Así, las universidades estatales lo seguirían siendo sólo en el espíritu de sus propias comunidades, pues en sus interacciones financieras funcionarían como privadas. La miopía reduccionista no quiso ver la obvia multidimensionalidad de la vida universitaria y el peso de factores como tradición, historia, compromiso e identidad.
Hoy queremos discutir y concordar responsablemente una nueva legislación. Lo primero será definir qué es una universidad en términos de su tarea académica expresada en docencia de pre y postgrado, investigación, extensión y vinculación con la sociedad. Las universidades actuales habrán de agruparse según dimensiones tales como historia, propósitos, vínculos, dependencias, logros en investigación, génesis de gobernanza y preocupación por la inclusión de jóvenes vulnerables.
En todo el mundo, un grupo nítidamente definido es el de las universidades estatales, clave para el desarrollo social y económico de cualquier país, y con el deber de jugar un rol integrador, respetuoso de la diversidad y activamente incluyente. En todo el mundo son gratuitas o de arancel comparativamente bajo, preocupándose el Estado de manera prioritaria por su desarrollo. El Estado contribuirá también al financiamiento de las universidades privadas, conforme a los intereses de la nación. En investigación y docencia se habrá de continuar con concursos competitivos en que participen todas las universidades, a la vez que se fomentarán la interacción cooperativa entre ellas y la transdisciplinariedad. Muy especialmente, las universidades estatales deberán fortalecerse y articularse como un sistema interactivo en docencia, formación de postgrado, investigación y extensión. El Estado deberá comprometerse con inversiones de infraestructura y crecimiento de la matrícula.
La evaluación de calidad de las universidades habrá de compatibilizar la exigencia del carácter universal del conocimiento con su pertinencia a nuestra realidad nacional.

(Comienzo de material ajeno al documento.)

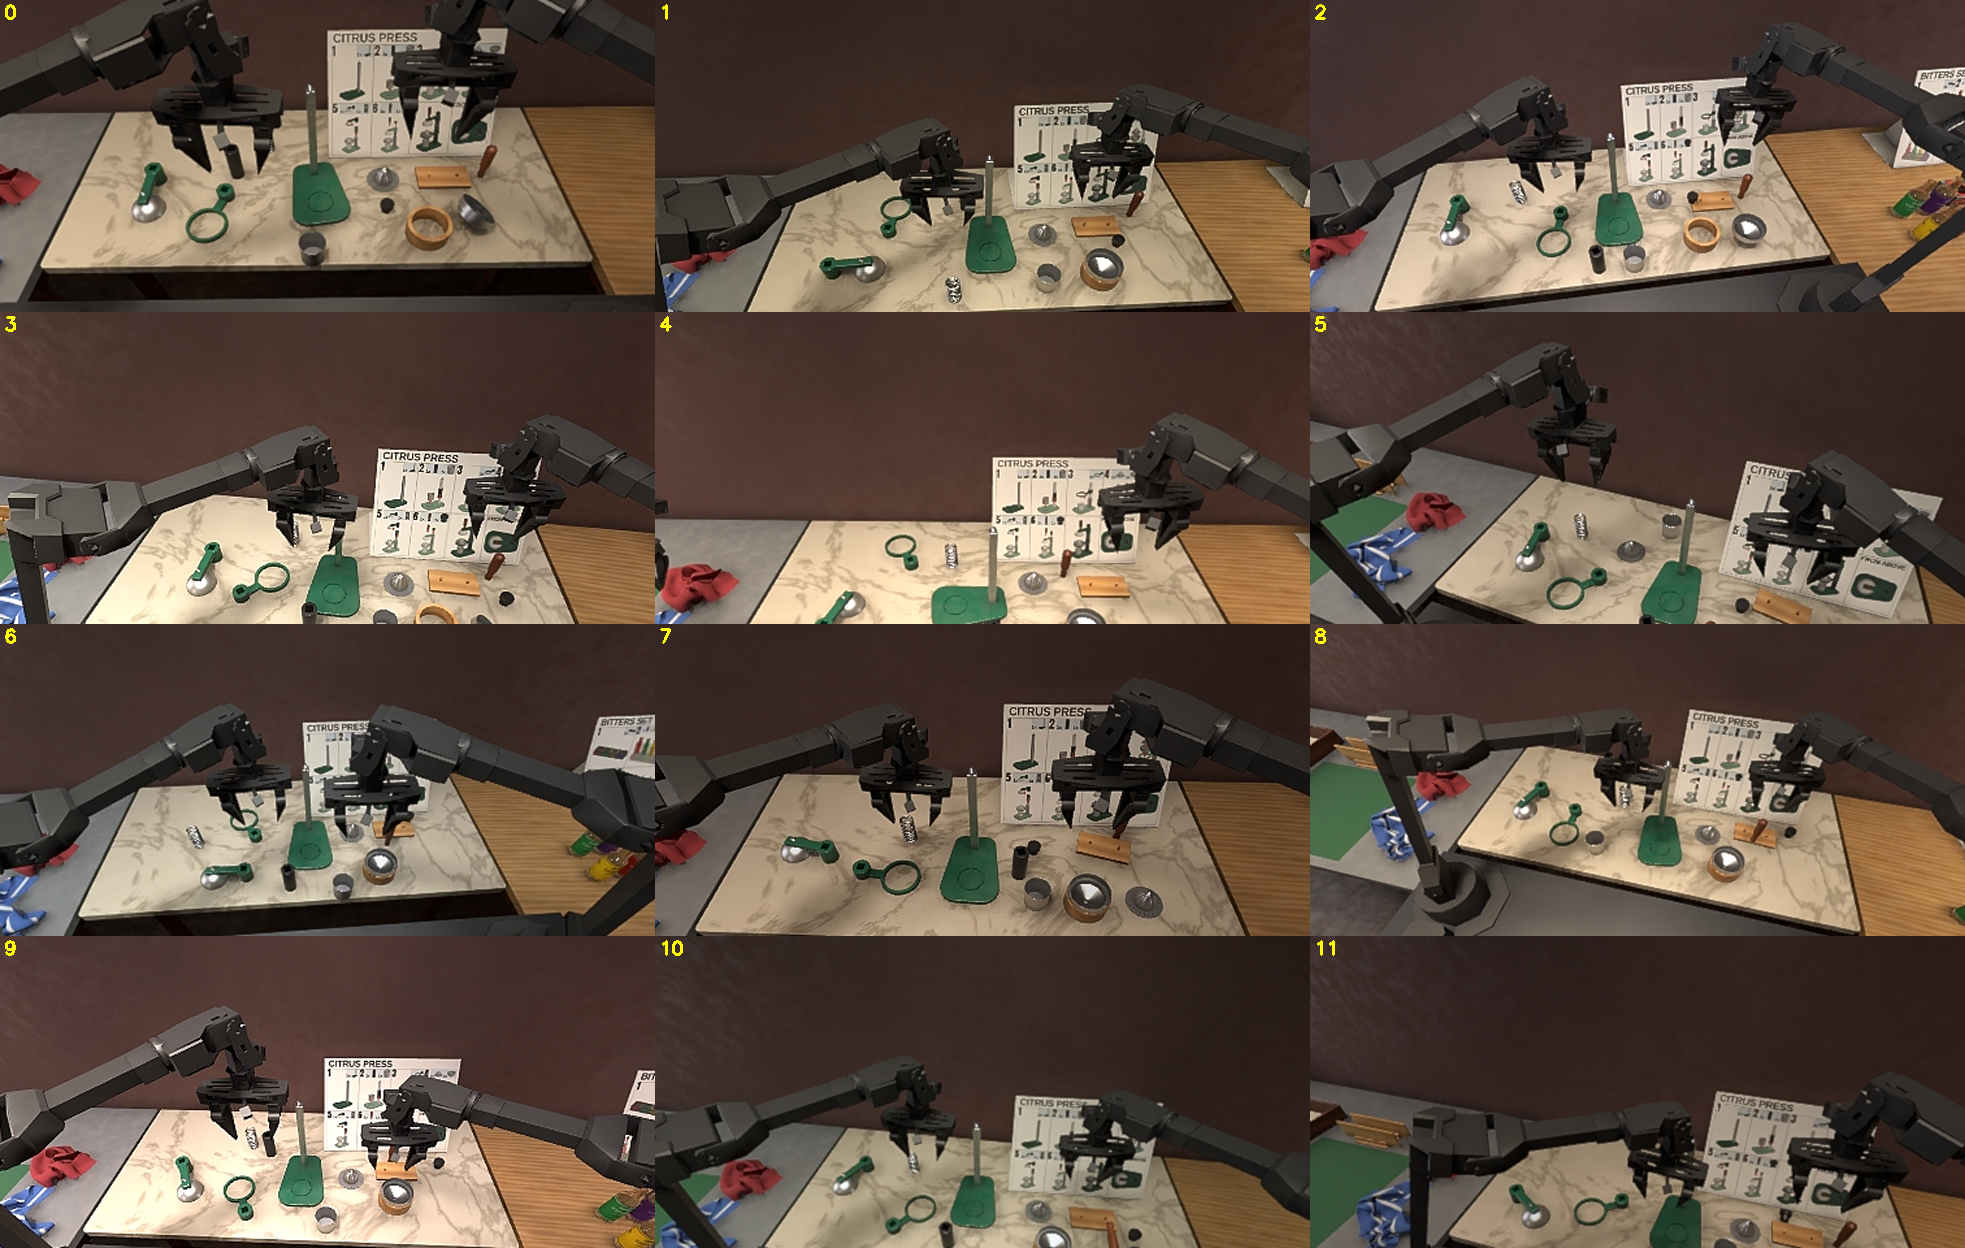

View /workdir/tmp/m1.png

El acceso a la universidad deberá promover la inclusión de jóvenes vulnerables. Los datos de ingreso indican que la política universitaria impuesta en Chile en 1981, centrada en el individuo, falló en lo más fundamental de ese enfoque: otorgar a cada individuo una oportunidad real de desarrollarse. Eso debe corregirse. Pero también el momento actual nos demanda complementar ese enfoque con el de pertenencia a una sociedad cohesionada. Es el país entero el beneficiado por lo que ocurra con las universidades, por la calidad formativa y el compromiso social de sus egresados, por la pertinencia y productividad de la investigación que realizan, por el impacto cultural de sus tareas de extensión.